La natura sintetica di questa nota mi obbliga a considerare, senza pretese di completezza, pochi punti che appaiono di particolare rilievo come: – la situazione attuale della ricerca italiana, – le cause remote e recenti alla base delle difficoltà che abbiamo,  -i settori prioritari per i quali le esigenze dello sviluppo richiedono una concentrazione degli sforzi, -la natura degli interventi più rilevanti che l’analisi suggerisce.  Naturalmente tratteremo della ricerca tesa all’innovazione tecnologica e non delle tante altre attività che con lo stesso nome sono praticate nelle nostre scuole ed istituti.

La credenza generalizzata che le insufficienze della nostra ricerca derivi principalmente dall’insufficienza dei mezzi disponibili è consolidata anche tra gli addetti ai lavori  ed è diffusa la convinzione che con maggiori mezzi si potrebbe rapidamente recuperare una capacità innovativa diffusa e di alto livello. È una convinzione la cui fondatezza è tutta da dimostrare; anzi, ci sono segnali evidenti che la situazione reale è più difficile.

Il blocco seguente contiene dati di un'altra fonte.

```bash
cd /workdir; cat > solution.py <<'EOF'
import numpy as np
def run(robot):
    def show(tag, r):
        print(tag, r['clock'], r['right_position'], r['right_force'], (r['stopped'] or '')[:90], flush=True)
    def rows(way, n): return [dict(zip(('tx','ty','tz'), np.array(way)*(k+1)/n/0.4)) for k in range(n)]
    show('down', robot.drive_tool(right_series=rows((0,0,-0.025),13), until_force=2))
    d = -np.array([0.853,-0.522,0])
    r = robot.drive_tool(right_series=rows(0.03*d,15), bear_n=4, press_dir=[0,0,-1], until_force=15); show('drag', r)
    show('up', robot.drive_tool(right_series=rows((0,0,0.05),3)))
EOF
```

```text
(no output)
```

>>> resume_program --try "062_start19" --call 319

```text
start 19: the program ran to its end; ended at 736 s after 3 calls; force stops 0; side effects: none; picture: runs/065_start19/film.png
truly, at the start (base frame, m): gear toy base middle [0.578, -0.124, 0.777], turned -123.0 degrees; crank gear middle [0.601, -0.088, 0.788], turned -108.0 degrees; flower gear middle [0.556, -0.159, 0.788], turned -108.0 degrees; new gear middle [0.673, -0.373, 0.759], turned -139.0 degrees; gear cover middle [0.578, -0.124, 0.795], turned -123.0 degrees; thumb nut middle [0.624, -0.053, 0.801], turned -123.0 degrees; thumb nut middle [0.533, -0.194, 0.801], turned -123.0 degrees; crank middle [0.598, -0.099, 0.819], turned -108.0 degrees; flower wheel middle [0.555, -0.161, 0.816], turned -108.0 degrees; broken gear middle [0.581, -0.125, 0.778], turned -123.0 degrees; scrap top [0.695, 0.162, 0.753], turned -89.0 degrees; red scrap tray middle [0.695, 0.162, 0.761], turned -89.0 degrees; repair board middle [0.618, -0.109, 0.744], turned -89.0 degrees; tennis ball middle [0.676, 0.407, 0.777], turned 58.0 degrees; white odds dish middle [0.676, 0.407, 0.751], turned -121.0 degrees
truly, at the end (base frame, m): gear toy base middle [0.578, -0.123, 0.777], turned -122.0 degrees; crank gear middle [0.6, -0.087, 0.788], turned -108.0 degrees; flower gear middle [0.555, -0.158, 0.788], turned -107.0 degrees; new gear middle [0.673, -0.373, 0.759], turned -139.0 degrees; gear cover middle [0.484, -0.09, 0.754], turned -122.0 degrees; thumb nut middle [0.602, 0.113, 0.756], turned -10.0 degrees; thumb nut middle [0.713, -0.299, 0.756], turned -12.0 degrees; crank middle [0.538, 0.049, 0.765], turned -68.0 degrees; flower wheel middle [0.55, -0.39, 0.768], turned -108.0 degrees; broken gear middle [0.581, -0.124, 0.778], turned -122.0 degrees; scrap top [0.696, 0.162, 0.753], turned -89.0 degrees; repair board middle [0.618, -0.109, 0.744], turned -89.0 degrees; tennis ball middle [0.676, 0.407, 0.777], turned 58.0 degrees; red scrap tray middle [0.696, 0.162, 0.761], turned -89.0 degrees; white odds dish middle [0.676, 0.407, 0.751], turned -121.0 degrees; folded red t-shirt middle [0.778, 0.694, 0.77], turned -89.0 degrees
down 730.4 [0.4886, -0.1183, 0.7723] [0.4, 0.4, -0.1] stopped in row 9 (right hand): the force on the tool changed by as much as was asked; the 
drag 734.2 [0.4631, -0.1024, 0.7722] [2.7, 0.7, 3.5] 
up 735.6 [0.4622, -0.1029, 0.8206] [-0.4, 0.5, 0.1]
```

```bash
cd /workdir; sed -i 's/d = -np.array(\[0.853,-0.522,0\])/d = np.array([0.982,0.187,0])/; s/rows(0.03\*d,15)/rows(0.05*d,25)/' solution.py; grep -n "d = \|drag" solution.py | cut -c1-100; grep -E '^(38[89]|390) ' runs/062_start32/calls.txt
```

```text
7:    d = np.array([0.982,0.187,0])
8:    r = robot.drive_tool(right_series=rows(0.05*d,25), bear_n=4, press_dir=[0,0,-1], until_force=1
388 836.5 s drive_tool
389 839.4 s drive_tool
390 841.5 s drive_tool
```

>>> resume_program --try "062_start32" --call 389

Una prima semplice osservazione è che a fronte di una spesa intorno al 50% di quella media dei partners europei la nostra produzione di innovazione, comunque misurata (brevetti, processi nazionali utilizzati, bilancia tecnologica, bilancia commerciale dei settori ad alto contenuto di Know­How, ecc.), è ben al disotto di questa percentuale relativa. Ciò pone quanto meno un problema di efficienza e-quindi di sostenibilità economica e utilizzabilità dei risultati. Ma la situazione richiede ancora di più. Negli ultimi 20-30 anni l’industria sia pubblica che privata ha progressivamente ridotto drasticamente le attività di ricerca; pertanto c’è poco da meravigliarsi se oggi si innova poco e quel poco viene in larga misura importato. È un fenomeno esaltato dalla tipologia del nostro sistema industriale, costituito prevalentemente da settori maturi che richiedono prevalentemente  “ottimazione di processo” disponibile in misura crescente e prezzi decrescenti dal mercato globalizzato.
Non è una situazione provvisoria ma sempre più strutturale, causa di circoli viziosi che portano ad una progressiva deindustrializzazione della grande impresa che tende a scomparire come tale. D’altra parte non è ancora nata una ricerca per la piccola e media impresa che sempre più, caratterizza il nostro orizzonte industriale.
Una prima conclusione è che il miglioramento del livello competitivo della nostra economia passa inevitabilmente per una quota significativa dalla ricerca della grande industria. Ciò è già avvenuto in Italia nel secondo dopoguerra partendo da una situazione ancora più difficile e per quanto oggi appaia difficile il recupero di questa situazione è  possibile. Ovviamente è necessaria la mobilitazione del Paese in tutte le sue componenti, politiche, economiche,  culturali, ecc. Qualunque alternativa più debole e rinunciataria porterebbe al blocco e quindi al collasso del Paese industriale.